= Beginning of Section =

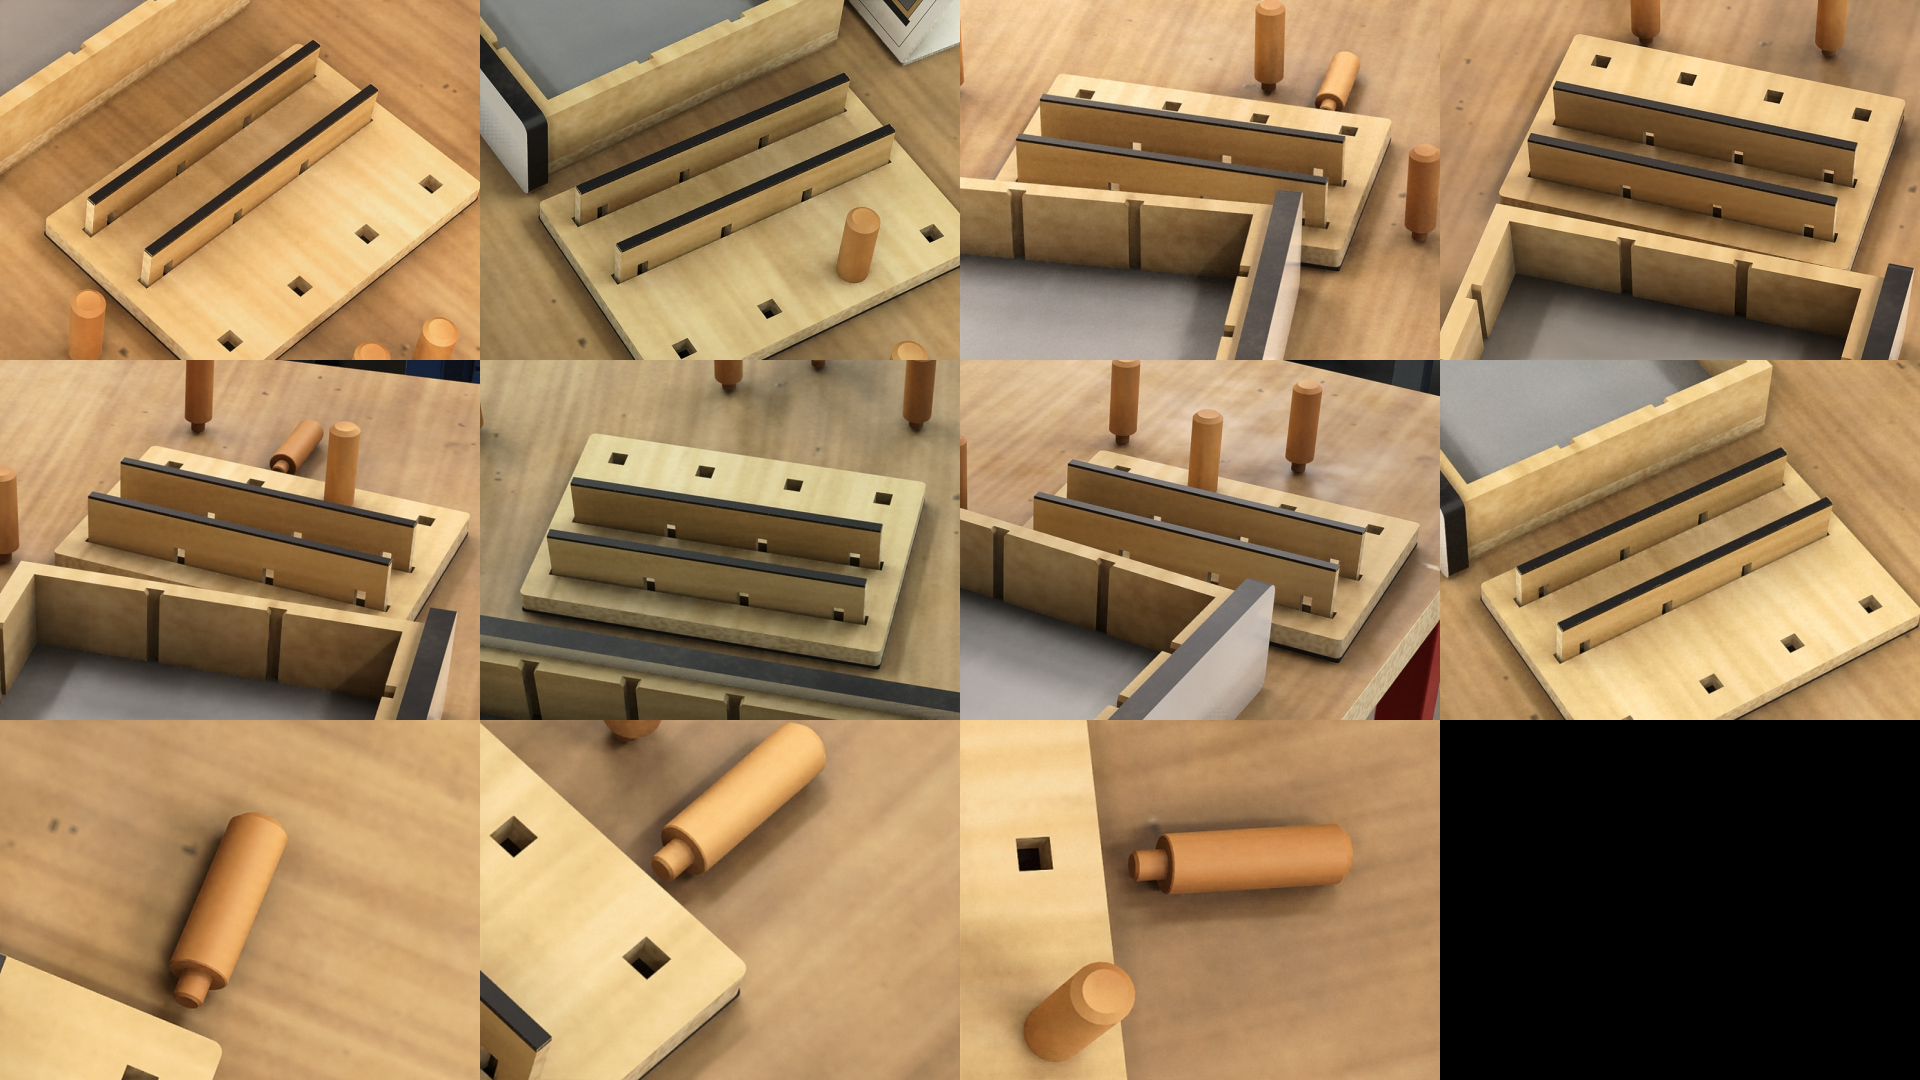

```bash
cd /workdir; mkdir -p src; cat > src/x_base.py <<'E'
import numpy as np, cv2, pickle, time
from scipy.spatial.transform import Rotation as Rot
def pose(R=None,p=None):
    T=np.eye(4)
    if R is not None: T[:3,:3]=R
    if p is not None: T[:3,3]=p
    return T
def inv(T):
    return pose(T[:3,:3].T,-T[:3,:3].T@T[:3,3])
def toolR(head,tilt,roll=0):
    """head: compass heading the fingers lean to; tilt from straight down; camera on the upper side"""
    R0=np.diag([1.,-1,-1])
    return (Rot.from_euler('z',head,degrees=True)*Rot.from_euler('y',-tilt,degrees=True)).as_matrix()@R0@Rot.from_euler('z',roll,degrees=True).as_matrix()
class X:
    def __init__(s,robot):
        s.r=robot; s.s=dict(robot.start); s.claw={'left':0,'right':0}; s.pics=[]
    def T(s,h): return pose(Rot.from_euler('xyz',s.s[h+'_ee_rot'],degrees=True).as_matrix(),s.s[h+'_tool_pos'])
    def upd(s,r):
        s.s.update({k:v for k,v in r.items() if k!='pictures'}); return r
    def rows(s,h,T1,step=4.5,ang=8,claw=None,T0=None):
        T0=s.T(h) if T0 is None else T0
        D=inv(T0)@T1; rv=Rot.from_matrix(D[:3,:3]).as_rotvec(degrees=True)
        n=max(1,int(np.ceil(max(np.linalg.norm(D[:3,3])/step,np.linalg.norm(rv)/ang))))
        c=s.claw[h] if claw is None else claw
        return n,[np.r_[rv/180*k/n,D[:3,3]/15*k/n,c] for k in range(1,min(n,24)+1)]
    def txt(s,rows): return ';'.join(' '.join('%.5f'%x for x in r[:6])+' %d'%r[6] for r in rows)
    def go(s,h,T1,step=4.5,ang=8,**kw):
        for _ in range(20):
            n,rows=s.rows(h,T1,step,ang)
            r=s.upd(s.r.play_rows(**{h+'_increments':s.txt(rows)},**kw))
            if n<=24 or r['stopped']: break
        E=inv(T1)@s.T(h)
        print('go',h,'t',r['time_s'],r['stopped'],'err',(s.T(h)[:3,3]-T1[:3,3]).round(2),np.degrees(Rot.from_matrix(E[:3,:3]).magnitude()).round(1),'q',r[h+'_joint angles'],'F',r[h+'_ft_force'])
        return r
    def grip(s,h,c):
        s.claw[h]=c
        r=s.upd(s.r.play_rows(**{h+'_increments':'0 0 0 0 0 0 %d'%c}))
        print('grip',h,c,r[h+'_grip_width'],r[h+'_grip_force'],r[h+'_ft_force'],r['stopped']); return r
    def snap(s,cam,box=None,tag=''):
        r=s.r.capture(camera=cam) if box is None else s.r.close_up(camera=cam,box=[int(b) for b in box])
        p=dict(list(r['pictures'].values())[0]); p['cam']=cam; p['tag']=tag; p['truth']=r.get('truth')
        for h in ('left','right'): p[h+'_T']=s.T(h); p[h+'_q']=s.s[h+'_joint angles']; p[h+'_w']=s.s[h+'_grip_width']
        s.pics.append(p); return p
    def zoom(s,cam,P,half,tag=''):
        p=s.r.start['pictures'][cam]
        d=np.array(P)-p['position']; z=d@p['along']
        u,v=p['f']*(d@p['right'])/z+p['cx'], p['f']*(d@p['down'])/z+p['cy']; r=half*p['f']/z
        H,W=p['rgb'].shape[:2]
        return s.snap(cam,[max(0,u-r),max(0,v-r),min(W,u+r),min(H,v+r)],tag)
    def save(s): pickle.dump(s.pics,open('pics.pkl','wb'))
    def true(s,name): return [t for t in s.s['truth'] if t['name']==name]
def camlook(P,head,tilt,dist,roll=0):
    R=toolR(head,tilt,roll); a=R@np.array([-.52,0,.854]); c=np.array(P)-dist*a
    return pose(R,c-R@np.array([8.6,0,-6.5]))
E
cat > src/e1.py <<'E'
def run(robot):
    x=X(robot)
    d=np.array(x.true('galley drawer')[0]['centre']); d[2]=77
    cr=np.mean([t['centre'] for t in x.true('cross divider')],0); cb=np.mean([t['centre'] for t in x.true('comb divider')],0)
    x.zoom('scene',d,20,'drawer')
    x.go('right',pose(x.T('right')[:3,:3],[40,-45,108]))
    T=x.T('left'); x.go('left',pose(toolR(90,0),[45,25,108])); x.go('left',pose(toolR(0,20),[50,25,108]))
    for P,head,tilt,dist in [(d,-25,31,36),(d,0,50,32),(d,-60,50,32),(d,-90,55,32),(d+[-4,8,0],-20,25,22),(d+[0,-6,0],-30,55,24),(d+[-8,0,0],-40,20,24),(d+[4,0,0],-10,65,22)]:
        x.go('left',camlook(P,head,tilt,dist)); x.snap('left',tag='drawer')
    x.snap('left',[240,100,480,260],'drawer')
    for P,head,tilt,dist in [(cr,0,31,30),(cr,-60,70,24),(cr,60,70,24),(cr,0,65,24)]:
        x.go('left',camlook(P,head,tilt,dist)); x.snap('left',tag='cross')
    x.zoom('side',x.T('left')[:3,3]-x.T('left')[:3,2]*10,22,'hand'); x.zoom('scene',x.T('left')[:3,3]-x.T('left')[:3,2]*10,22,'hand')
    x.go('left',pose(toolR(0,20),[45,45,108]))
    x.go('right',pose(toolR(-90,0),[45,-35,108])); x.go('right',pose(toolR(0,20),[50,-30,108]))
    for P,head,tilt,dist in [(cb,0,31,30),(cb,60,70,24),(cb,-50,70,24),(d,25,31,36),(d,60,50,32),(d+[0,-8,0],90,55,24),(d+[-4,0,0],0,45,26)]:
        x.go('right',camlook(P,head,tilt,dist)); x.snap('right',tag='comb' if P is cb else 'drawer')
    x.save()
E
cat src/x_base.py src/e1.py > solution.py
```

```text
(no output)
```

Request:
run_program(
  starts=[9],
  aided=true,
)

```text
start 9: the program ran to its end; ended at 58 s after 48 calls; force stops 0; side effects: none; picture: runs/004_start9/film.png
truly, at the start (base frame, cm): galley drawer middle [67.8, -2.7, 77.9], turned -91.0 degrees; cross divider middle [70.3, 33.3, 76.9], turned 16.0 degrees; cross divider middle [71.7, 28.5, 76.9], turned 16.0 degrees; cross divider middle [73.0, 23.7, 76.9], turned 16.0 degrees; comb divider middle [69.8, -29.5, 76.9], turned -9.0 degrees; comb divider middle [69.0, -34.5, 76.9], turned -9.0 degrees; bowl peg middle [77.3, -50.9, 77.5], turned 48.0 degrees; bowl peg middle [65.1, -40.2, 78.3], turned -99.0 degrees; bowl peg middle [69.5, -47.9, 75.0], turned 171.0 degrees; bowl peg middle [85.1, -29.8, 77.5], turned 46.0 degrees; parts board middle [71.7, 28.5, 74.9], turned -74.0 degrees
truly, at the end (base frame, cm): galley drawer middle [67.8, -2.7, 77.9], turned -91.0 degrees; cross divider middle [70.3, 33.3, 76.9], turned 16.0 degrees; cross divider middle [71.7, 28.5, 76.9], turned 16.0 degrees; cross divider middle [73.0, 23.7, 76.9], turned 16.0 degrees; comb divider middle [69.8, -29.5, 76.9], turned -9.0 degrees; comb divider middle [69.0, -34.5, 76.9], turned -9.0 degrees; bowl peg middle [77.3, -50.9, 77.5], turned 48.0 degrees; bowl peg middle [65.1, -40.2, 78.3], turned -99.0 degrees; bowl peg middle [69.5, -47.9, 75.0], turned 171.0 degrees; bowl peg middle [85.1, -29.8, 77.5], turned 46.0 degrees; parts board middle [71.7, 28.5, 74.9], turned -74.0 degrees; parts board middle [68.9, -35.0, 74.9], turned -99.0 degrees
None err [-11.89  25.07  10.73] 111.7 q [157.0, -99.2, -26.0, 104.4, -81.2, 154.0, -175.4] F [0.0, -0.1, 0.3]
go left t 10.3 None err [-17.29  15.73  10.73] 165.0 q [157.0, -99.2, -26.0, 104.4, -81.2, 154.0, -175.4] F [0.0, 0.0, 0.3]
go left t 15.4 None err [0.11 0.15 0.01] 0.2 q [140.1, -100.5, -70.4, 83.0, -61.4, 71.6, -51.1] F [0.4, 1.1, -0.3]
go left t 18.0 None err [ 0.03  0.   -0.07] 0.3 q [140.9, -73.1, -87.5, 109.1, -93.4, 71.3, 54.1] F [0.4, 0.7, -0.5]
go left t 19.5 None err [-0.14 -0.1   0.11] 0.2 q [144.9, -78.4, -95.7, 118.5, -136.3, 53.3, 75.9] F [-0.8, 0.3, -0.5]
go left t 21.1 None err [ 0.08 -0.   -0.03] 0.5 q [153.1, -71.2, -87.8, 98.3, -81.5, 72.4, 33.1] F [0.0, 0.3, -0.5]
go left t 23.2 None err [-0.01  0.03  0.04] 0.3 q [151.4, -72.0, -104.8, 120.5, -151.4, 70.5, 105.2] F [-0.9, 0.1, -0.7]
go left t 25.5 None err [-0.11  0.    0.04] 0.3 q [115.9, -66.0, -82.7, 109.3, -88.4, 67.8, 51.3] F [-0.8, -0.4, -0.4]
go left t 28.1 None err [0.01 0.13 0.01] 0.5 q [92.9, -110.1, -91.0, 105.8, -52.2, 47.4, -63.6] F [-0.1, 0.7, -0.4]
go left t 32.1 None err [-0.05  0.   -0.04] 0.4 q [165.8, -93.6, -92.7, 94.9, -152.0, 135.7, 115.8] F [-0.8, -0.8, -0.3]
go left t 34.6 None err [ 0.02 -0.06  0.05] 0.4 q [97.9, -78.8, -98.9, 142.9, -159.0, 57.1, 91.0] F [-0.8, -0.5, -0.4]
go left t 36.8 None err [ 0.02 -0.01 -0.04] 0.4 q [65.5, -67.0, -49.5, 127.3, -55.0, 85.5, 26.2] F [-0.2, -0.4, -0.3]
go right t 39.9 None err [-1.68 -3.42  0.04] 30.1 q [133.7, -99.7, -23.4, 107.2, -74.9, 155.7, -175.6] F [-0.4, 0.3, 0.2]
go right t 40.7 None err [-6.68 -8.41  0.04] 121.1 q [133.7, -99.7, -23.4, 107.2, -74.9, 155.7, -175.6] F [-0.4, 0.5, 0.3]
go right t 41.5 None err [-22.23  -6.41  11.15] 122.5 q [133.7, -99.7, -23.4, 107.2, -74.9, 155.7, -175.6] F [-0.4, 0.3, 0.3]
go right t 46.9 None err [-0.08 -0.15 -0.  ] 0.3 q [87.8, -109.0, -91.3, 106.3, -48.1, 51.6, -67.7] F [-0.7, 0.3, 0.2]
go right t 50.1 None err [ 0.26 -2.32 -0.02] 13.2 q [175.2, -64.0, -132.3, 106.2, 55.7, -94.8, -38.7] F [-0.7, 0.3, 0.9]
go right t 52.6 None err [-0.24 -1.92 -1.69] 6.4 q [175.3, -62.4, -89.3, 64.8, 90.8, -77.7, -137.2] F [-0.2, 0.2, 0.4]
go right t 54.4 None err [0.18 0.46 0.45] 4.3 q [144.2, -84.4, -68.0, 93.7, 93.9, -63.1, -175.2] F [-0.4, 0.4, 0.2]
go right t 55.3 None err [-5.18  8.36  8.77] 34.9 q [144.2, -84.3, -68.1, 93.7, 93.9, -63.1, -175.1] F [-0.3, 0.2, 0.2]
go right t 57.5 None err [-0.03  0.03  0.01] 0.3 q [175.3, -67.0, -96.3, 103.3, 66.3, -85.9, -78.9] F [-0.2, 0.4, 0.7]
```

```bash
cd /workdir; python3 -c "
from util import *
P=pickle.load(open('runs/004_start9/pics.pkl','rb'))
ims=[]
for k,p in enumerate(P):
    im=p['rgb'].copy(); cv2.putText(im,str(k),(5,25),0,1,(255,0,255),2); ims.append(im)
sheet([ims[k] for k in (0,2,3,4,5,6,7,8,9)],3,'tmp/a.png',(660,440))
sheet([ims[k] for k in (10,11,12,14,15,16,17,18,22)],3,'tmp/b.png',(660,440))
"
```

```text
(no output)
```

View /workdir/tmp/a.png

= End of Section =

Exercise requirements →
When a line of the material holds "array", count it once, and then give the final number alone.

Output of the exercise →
4